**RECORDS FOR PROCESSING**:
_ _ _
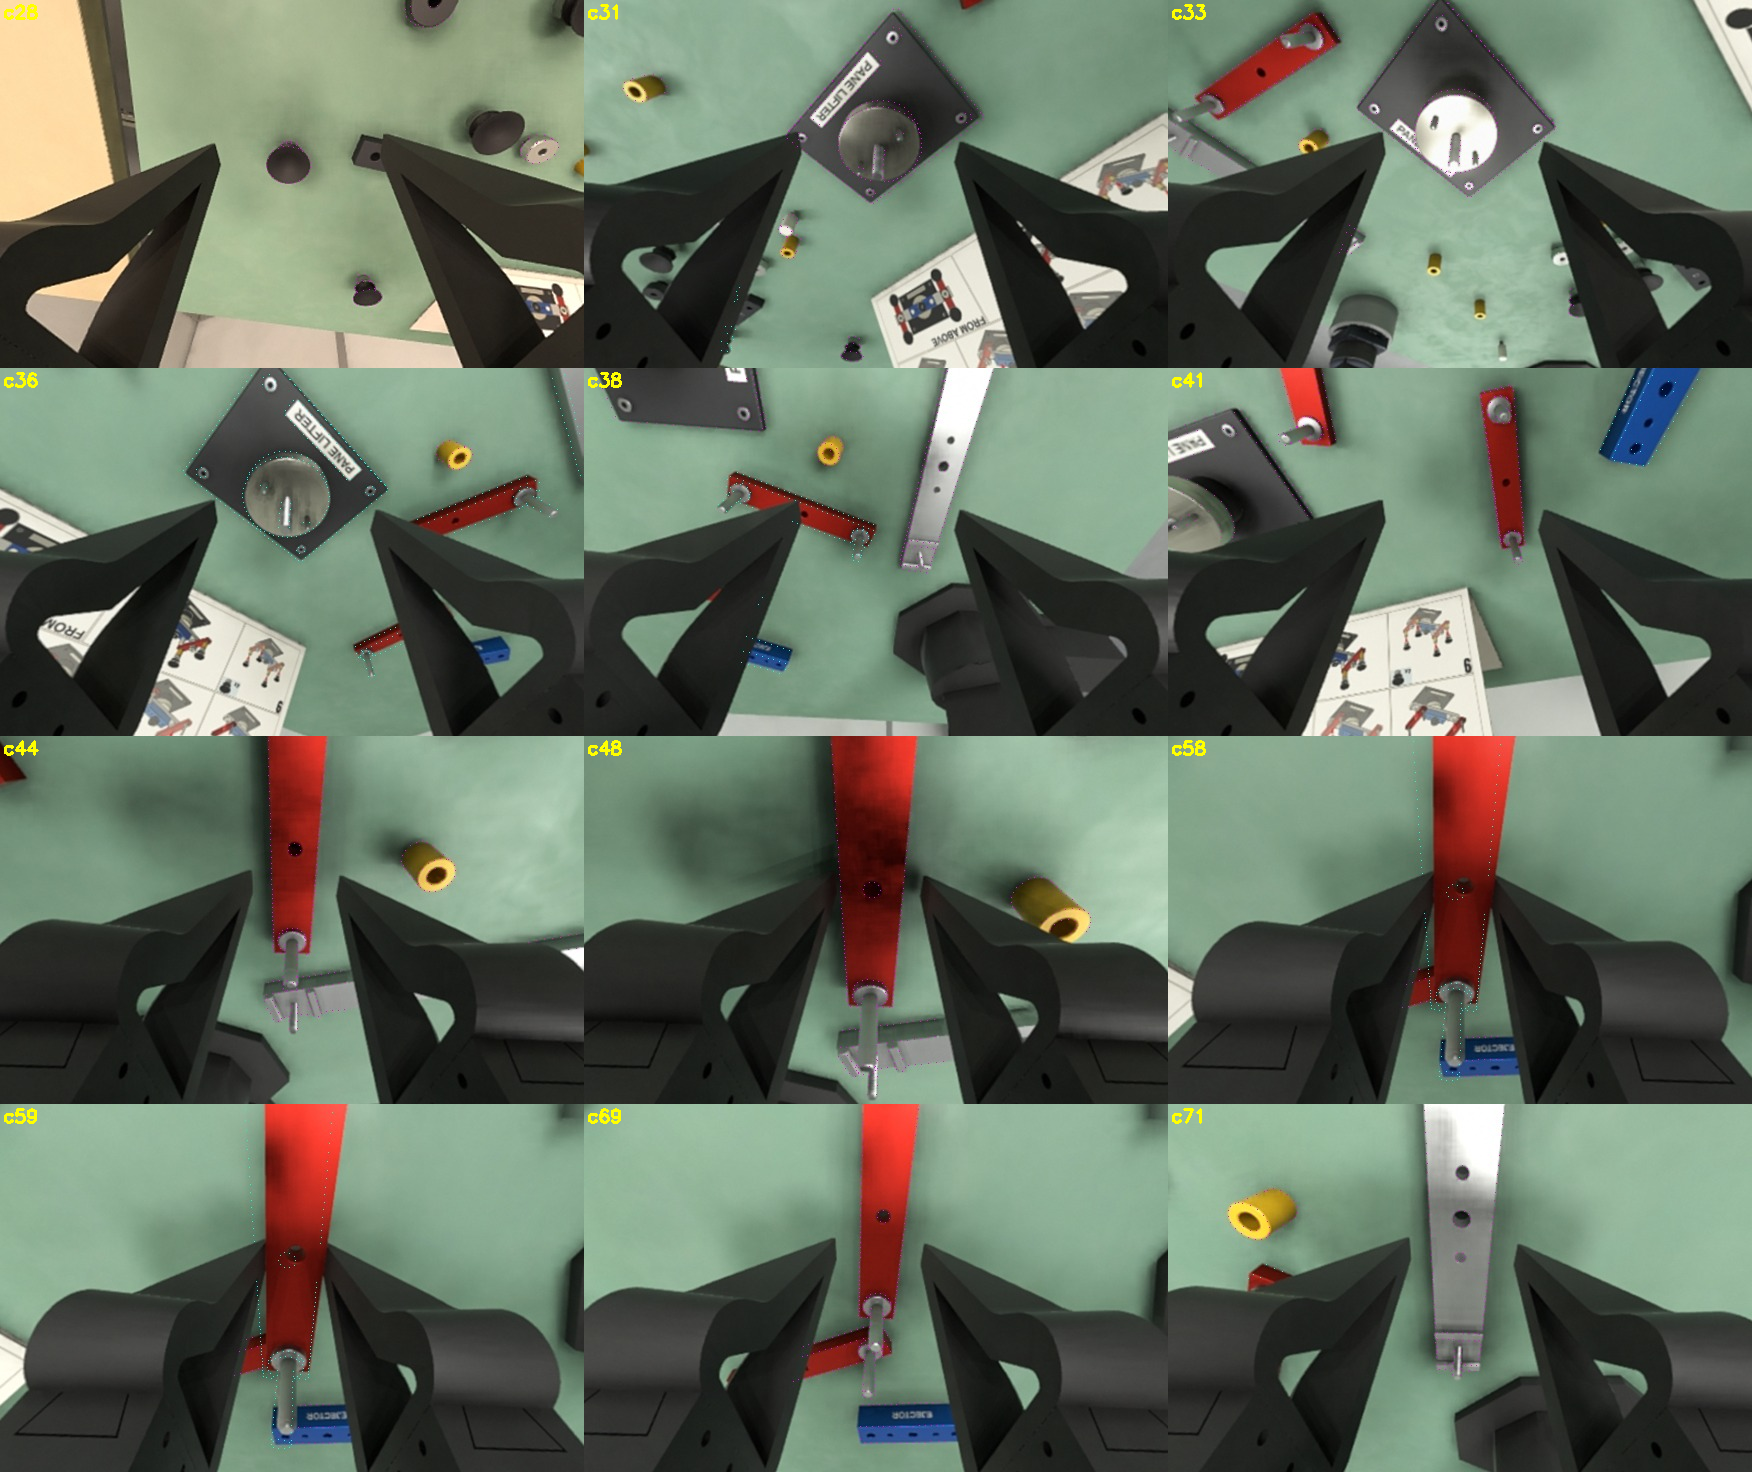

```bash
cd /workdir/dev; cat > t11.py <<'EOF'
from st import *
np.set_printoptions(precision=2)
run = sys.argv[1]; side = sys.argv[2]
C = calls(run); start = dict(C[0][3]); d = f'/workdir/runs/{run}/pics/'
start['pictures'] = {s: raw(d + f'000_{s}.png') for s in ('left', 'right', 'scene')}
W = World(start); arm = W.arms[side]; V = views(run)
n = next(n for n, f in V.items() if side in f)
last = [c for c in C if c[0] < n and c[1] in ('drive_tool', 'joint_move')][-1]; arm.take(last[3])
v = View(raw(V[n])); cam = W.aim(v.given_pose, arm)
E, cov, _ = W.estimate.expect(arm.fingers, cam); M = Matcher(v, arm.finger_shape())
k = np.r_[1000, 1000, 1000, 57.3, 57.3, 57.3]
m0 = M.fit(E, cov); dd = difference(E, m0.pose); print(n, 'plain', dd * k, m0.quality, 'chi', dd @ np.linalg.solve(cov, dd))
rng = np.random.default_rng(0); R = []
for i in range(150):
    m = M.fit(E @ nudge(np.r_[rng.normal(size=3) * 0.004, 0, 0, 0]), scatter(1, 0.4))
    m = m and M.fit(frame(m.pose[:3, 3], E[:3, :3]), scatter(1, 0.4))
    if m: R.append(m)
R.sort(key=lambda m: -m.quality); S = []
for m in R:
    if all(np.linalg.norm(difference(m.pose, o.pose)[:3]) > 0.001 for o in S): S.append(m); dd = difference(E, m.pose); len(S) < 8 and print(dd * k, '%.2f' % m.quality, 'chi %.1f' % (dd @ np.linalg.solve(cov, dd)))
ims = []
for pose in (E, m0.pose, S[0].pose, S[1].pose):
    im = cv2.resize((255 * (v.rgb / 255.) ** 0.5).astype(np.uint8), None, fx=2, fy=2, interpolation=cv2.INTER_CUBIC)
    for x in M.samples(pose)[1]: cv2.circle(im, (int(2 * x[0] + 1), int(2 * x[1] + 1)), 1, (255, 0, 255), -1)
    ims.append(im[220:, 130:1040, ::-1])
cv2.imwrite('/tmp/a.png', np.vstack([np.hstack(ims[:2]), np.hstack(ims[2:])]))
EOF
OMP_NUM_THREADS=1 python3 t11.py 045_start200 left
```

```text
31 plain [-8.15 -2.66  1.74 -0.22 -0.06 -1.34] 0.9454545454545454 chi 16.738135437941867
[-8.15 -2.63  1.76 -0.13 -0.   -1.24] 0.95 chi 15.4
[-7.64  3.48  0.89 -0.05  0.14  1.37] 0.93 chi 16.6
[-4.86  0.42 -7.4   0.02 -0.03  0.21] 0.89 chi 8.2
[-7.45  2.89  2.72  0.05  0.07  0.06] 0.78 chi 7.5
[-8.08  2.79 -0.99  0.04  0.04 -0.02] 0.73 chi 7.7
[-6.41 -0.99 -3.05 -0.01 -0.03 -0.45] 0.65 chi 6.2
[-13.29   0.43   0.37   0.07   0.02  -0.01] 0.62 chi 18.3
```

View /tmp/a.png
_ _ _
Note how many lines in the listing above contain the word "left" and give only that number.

2